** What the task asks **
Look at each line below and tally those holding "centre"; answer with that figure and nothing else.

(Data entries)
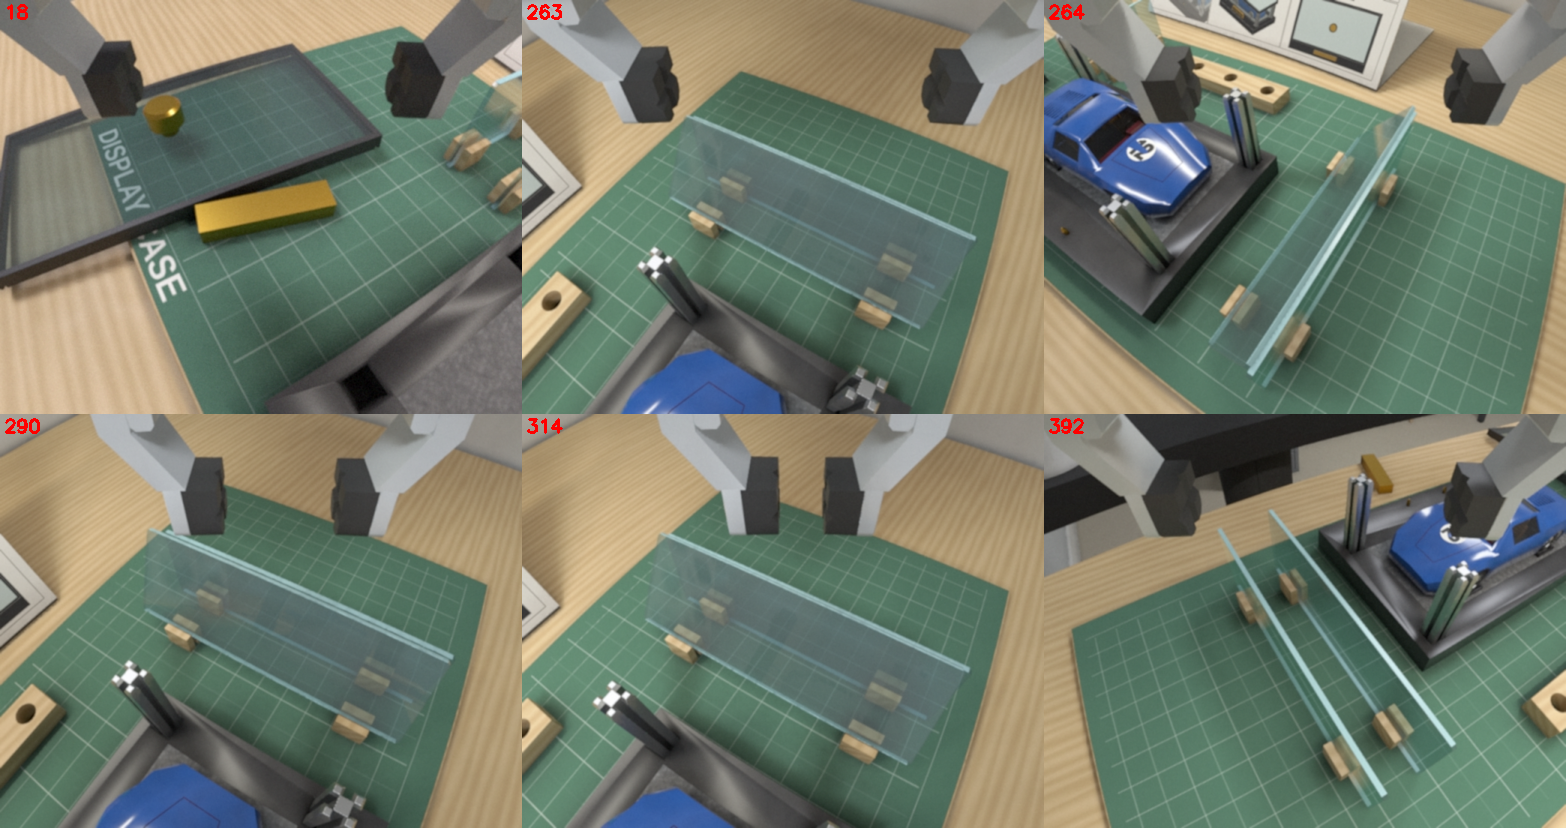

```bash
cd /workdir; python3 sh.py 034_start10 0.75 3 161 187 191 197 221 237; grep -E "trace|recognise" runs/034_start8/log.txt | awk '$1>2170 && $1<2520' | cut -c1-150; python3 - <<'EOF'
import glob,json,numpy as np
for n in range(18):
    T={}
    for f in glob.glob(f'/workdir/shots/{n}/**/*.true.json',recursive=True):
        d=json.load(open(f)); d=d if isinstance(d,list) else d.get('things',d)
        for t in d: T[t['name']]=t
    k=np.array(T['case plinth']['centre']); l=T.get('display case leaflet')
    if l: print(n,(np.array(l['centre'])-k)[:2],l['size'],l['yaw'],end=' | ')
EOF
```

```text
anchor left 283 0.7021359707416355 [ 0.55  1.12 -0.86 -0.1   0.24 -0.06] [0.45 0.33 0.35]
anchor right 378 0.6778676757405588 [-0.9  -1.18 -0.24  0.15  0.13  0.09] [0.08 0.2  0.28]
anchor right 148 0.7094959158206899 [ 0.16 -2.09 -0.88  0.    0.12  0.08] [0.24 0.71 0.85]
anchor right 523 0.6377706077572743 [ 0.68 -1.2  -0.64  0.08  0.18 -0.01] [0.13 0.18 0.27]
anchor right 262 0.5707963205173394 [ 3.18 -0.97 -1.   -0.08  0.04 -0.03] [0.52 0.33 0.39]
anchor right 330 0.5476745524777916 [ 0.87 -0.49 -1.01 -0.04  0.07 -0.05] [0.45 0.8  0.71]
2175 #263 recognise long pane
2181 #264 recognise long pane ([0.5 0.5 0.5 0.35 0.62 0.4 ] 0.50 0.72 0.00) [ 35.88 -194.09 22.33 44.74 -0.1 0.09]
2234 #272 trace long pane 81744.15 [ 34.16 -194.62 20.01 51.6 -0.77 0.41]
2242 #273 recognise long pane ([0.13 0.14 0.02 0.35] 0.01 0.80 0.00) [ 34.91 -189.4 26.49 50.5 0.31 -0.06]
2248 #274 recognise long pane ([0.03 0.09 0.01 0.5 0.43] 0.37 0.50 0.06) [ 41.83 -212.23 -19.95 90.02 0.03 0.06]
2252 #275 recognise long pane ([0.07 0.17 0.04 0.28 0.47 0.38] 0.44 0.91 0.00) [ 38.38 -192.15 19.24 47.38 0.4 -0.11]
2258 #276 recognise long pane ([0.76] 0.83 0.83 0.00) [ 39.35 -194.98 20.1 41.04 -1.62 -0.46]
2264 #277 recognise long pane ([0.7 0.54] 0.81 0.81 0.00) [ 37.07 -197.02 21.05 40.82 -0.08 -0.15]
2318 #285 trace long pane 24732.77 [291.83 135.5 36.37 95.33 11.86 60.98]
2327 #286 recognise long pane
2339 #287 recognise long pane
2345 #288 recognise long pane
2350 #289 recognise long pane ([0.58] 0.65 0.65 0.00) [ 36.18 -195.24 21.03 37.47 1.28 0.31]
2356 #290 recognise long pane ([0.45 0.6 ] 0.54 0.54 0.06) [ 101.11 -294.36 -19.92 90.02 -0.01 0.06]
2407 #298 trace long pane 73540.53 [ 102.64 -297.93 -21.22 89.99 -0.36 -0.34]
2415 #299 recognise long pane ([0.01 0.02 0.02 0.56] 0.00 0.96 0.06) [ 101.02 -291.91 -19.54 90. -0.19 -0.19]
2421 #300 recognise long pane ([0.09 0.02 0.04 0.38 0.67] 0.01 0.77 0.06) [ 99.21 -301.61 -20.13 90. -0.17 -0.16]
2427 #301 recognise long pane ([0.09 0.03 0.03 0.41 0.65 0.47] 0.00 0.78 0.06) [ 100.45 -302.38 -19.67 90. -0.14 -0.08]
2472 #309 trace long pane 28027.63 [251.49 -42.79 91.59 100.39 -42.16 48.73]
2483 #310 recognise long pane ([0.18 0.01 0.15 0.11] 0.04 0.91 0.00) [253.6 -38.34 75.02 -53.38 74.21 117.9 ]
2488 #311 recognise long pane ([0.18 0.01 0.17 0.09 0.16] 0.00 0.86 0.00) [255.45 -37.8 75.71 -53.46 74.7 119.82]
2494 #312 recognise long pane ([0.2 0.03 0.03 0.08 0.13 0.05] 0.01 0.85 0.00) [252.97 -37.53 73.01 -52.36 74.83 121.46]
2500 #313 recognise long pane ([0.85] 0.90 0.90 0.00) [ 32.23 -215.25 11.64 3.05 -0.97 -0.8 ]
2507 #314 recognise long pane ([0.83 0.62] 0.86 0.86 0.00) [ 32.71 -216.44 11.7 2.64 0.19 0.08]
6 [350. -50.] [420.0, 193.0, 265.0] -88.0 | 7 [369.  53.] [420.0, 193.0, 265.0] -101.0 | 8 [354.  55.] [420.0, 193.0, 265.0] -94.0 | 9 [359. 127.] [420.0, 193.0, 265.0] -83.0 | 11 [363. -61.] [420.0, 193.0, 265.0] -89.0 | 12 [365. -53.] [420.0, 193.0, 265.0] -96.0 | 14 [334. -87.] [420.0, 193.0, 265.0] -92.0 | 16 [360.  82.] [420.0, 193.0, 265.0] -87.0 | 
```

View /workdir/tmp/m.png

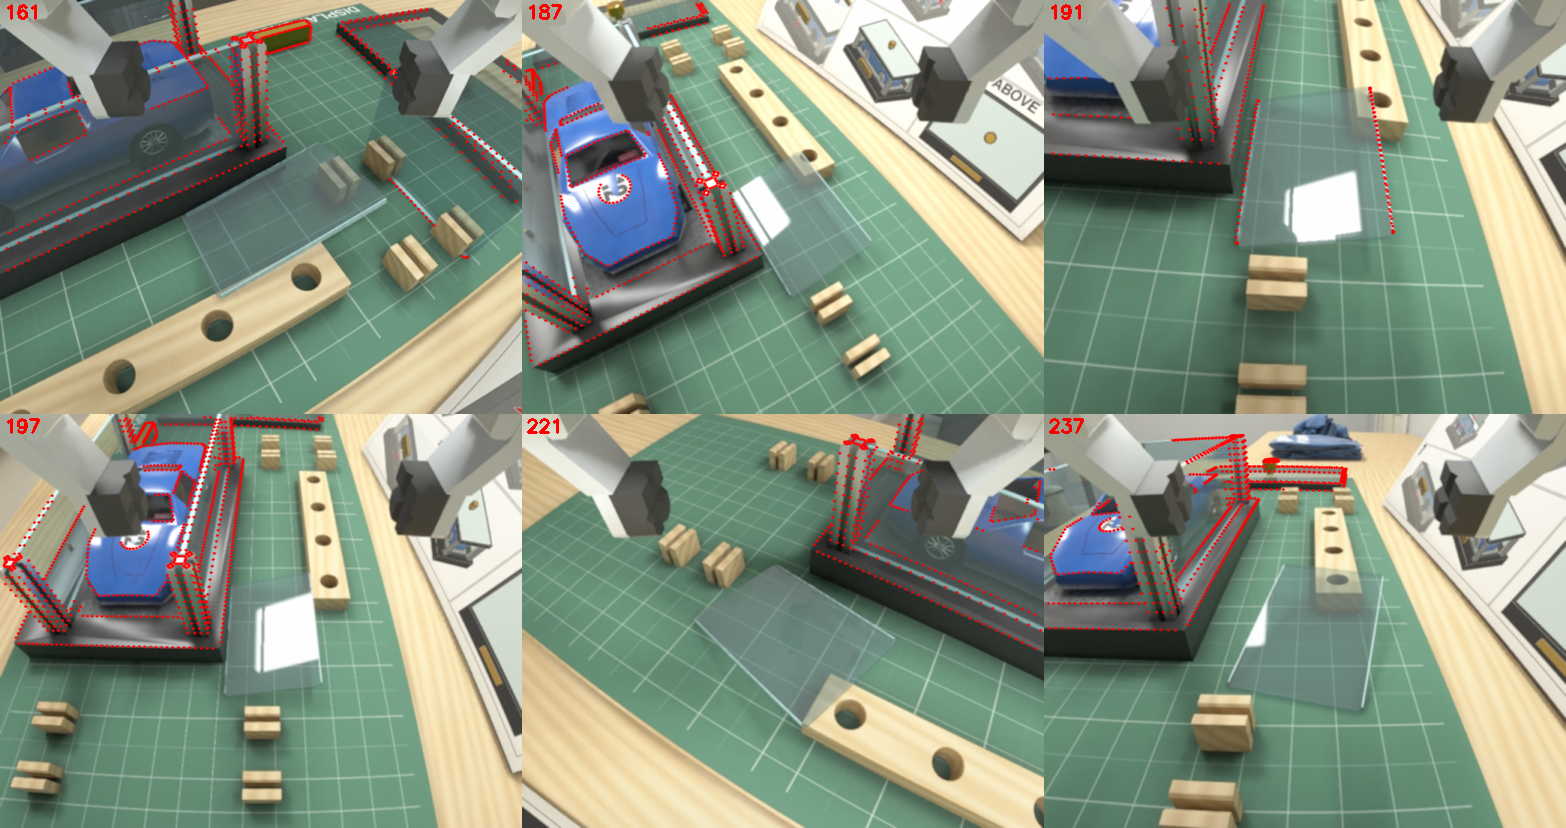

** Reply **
2